Fotografias:Pic-Nic produções.
A entrada fez-se lenta mas de forma ordenada. As medidas de segurança assim exigiam. 800 pessoas esgotaram há semanas o concerto. Apesar do frio e da fila exterior se assemelhar ao saudoso jogo Snake, tudo avançava pacientemente.
A 23 de Novembro de 2015, Beach House voltariam pela segunda vez a este local. Da última vez (2013), apresentaram Bloom e o concerto recordam-no por ter sido mau pela escolha do local, sem ambiente e de acústica deficiente e pelo público desatento e ruidoso. O que estaria então reservado esta noite? Porque voltariam eles a tal sítio?
A honra de abertura em jeito de surpresa coube a Dustin Wong pelas 21:30. Ele fez de si um múltiplo de exponencial infinito, conjuntamente com uma guitarra, pedaleiras e loop station. Assim fez nascer e crescer camada sobre camada, alongadas paisagens instrumentais. A voz rareava, mas existia. Agradeceu o privilégio de poder estar em tour com os senhores que se seguiriam. Por sua vez os próximos, na voz de Vitoria Legrand, agradeceram a partilha da estrada com Dustin, tornando a experiência de tournée, que pode por vezes ser violenta, numa viagem mais leve e confortável.
35 minutos passados, silêncio. A sala estava composta, mas estranhamente pouco ruidosa para um espaço que se apresentava agora cheio.
22h22 – depois de um último teste aos micros, somem-se os roadies e faz-se escuro.
22h30 – entram em palco: Skyler Skjelset (dos Fleet Foxes), Graham Hill e por fim o duo de Baltimore: Alex Scally e Victoria Legrand.
Das palmas ao silêncio, Levitation inicia o sortilégio. De lilás e escuridão se fez o palco. Victoria e o teclado ao centro. Esta renega à luz gesticulando bruscamente: não só a dos flashes de quem, na primeira fila, tenta em vão ver para a além do seu manto capilar que a mantem a salvo e suficientemente distante de nós. Pede à organização que apague a iluminação existente no balção. Pedido não atendido. Era intimidade que se desejava para a apresentação dos dois últimos álbuns, editados este ano num espaço de 3 meses entre si e furando qualquer convenção da indústria da musical. Dizem que o ímpeto artístico e conceptual foi soberano e que estas canções pertencem a este oportunidade temporal, não fazendo sentido serem partilhadas de outra forma.
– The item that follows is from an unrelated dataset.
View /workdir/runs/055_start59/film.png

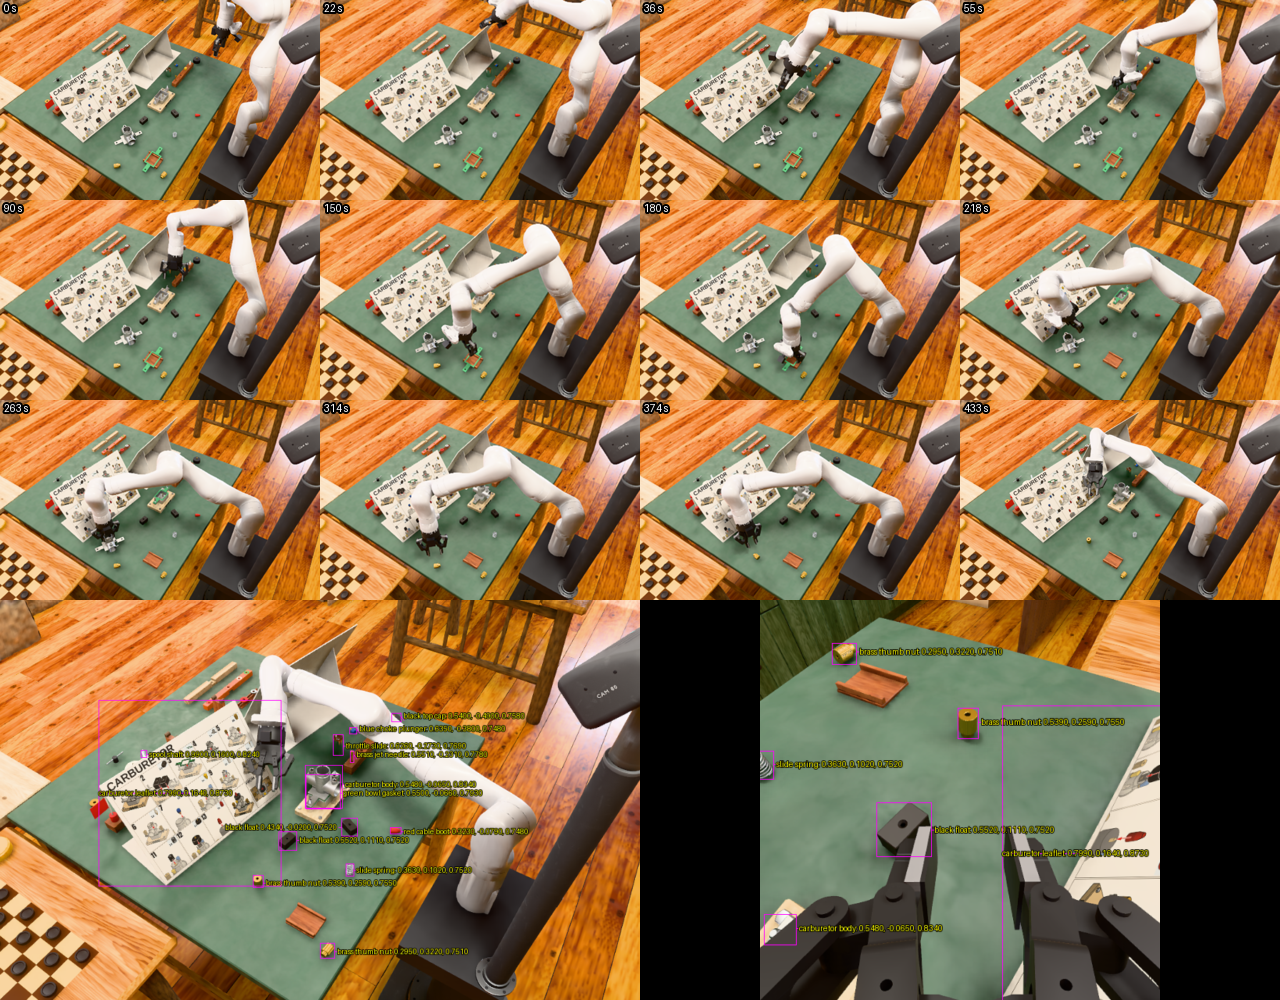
Diria que a surpresa agrada sempre.
Se em Depression Cherry (Agosto de 2015) tateamos sobre um chão de algodão nem sempre doce, em Thank Your Lucky Stars (Outubro de 2015) sentimos o calor progressivo de um avistamento solar.
Estas foram as constelações maiores da noite, embora tenham tocado canções de todos os outros álbuns. De fora ficaram as enormes e sobejamente consagradas Gila ou Zebra. Saltwater, a primeira canção que compuseram juntos foi tocada apenas pelo duo em palco.
Para o palco trouxeram na bagagem panejamentos translúcidos e luzes estrelares que nos remeteram para um céu morno de verão. Dream Pop foi a catalogação que lhes coube, mas nem só de cor-de-rosa é feito o mundo dos sonhos. Existem também lugares sombrios que transportam ansiedade e tumulto, mas sobretudo a noção que não existe tecto para a fluidez da imaginação onírica.
O som apresentou-se pouco limpo, sem injustiça, direi que não soou bem. Demasiado cru. Quem não os conhecesse terá ficado com a ideia que estavam ali músicos amadores e de parca mestria instrumental. No entanto, foi um processo construtivo e de desbloqueio progressivo. Até a voz de Victoria foi crescendo no decorrer do concerto. Acabando em luz, embora os pés não tenham saído do chão.
Falando-nos, recordam 2008 em Lisboa, como um saudoso momento de viragem na sua carreira, onde até então estavam habituados a tocar para audiências escassas. Nesse ano provocariam uma enchente extraordinária à porta do Maxime. O mito por cá cresceu e no ano seguinte voltaram em contexto de festival. Dessa vez o duo arrebatou no Teatro Tivoli. A voz de Victoria lembrou-me Marianne Faithfull – uma voz antiga em corpo de menina. Parece não bater certo, mas tudo encaixa nesta terna estranheza.
Em suma, Beach House já provaram que são e que conseguem. Não aqui, nem agora. Este Armazém F, “não-lugar”. Merecem – eles e nós – melhor. Despedem-se dizendo que vão voltar para mais.